General information
- Date: January 16, 1994
- Location: Crystal Ballroom, Hyatt Hotel, Manila
- Network: Vintage Sports on PTV

Overview
- League: Philippine Basketball Association
- First selection: Noli Locsin (Tondeña 65)

= 1994 PBA draft =

Player selection in Philippine basketball

The 1994 Philippine Basketball Association (PBA) rookie draft was an event at which teams drafted players from the amateur ranks. It was held on January 16, 1994, at the Crystal Ballroom of the Hyatt Hotel in Manila.

==Round 1==

| Pick | Player | Country of origin* | PBA team | College |
|---|---|---|---|---|
| 1 | Manuel Luis Locsin | Philippines | Tondeña 65 Rhum | De La Salle |
| 2 | Reynaldo Evangelista | Philippines | Coney Island Ice Cream Stars | Santo Tomas |
| 3 | Emmanuel Victoria Jr. | Philippines | Swift Mighty Meaties | San Beda |
| 4 | Richard Ticzon | Philippines | Pepsi Mega Hotshots | Ateneo de Manila |
| 5 | Edward Juinio | Philippines | Alaska Milkmen | UP Diliman |
| 6 | Merwin Castelo | Philippines | Alaska Milkmen | San Beda |
| 7 | Expedito Falcasantos | Philippines | Sta. Lucia Realtors | Cebu Central |
| 8 | Vicente Hizon | Philippines | Coney Island Ice Cream Stars | Ateneo de Manila |

==Round 2==

| Pick | Player | Country of origin* | PBA team | College |
|---|---|---|---|---|
| 9 | Wilmer Ong | Philippines | Tondeña 65 Rhum | Saint La Salle |
| 10 | Henrico Gascon | Philippines | Shell Helix | Far Eastern |
| 11 | Jesus Baglayon | Philippines | Sta.
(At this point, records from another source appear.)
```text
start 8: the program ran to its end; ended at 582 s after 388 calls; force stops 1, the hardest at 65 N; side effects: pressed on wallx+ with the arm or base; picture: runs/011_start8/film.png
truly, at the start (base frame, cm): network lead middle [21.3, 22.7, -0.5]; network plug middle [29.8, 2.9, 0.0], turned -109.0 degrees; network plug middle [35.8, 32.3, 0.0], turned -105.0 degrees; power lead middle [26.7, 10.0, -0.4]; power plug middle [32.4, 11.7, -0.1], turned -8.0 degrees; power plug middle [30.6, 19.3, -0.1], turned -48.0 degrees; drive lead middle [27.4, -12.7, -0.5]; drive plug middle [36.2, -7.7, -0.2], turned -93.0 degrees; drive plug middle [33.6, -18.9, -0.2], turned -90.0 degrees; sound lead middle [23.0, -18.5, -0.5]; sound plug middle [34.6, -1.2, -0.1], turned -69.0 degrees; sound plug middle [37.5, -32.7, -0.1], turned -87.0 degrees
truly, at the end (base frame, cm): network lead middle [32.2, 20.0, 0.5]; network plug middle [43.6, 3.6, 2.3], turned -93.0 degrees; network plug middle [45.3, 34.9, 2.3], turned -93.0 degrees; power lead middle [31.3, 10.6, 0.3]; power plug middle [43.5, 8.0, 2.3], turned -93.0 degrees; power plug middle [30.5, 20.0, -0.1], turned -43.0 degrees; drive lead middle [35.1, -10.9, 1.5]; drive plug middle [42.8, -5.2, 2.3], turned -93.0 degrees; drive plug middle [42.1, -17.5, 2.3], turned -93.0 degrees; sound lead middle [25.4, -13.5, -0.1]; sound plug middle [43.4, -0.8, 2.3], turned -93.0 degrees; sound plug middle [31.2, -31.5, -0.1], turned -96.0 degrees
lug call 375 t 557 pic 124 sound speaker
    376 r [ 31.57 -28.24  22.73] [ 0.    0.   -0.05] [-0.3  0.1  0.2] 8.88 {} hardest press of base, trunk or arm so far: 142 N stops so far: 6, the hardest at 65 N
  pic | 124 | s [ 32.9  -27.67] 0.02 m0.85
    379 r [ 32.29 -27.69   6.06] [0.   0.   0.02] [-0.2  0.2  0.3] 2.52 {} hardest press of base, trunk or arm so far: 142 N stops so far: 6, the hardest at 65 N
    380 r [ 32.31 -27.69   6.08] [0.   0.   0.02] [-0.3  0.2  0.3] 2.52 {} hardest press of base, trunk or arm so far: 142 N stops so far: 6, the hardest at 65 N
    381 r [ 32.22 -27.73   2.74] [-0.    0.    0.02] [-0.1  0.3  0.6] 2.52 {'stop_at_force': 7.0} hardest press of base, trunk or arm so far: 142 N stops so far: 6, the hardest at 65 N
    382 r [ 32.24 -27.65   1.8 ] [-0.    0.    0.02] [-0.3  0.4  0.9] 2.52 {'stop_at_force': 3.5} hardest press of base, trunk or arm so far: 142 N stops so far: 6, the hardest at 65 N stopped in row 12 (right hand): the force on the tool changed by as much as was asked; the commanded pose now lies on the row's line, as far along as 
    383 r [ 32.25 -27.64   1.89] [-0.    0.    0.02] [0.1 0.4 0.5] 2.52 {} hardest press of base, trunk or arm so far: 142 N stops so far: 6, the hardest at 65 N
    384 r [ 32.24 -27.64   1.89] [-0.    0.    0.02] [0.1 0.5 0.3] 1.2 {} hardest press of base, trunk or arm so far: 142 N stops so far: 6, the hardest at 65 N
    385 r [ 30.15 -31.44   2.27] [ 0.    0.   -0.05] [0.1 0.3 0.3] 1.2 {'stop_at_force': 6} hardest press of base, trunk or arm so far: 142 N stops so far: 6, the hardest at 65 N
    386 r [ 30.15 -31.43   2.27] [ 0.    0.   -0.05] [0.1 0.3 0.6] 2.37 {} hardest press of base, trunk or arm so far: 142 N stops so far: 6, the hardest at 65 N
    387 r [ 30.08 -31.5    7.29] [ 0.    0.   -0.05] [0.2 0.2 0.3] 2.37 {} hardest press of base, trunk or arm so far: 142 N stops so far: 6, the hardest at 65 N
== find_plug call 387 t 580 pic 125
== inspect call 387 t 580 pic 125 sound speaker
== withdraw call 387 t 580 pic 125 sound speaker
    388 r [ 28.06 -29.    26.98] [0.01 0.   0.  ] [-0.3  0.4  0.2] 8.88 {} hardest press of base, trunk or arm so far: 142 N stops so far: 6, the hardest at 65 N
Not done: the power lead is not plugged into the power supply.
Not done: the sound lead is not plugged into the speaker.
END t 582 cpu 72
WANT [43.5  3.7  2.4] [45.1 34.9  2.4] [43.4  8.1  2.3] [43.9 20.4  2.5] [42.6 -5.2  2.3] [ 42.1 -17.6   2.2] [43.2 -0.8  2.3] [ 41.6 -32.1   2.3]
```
Lucia Realtors |  |
| 12 | Cris Bade | Philippines | Shell Helix | San Sebastian |
| 13 | Cris Bolado | Philippines | Alaska Milkmen | National |
| 14 | Peter Naron | Philippines | Coney Island Ice Cream Stars | Visayas |
| 15 | Mike Otto | Philippines | San Miguel Beermen | Far Eastern |
| 16 | Rudolf Belmonte | Philippines | Swift Mighty Meaties | Santo Tomas |

==Round 3==

| Pick | Player | Country of origin* | PBA team | College |
|---|---|---|---|---|
| 17 | Jonas Mariano | Philippines | Tondeña 65 Rhum | De La Salle |
| 18 | Eric Quiday | Philippines | Shell Helix | Perpetual Help |
| 19 | Vidal Labrada | Philippines | Sta. Lucia Realtors | San Jose-Recoletos |
| 20 | Beltran Reyes | Philippines | Coney Island Ice Cream Stars | Santo Tomas |
| 21 | Alfredo Mislang | Philippines | Swift Mighty Meaties | Perpetual Help |

==Round 4==

| Pick | Player | Country of origin* | PBA team | College |
|---|---|---|---|---|
| 22 | Renato Cabaluna | Philippines | Tondeña 65 Rum | Santo Tomas |
| 23 | Octavio Marasigan | Philippines | Shell Helix | Mapúa |
| 24 | Ramon Singson | Philippines | Sta. Lucia Realtors | Santo Tomas |
| 25 | Genesis Sasuman | Philippines | Swift Mighty Meaties | Letran |

==Round 5==

| Pick | Player | Country of origin* | PBA team | College |
|---|---|---|---|---|
| 26 | Porfirio Marzan | Philippines | Tondeña 65 Rum | Baguio |
| 27 | Arnold Padaong | Philippines | Shell Helix | Far Eastern |

==Notes==
- Amateur standouts Marlou Aquino and Edward Joseph Feihl, both of Adamson University, withdrew their applications.
- Pepsi's rights to Richard Anthony Ticzon, including second-round draft picks in the 1995 and 1996 drafts, were traded to Purefoods for Dindo Pumaren and Dwight Lago.
- In another draft day trade, Pepsi traded its second round rights to Shell for Rey Cuenco.

==Sources==
- "Ballclubs stunned by Feihl, Aquino decision," The Philippine Star, January 6, 1994.
- "Ginebra starts new build-up with Locsin," The Philippine Star, January 17, 1994.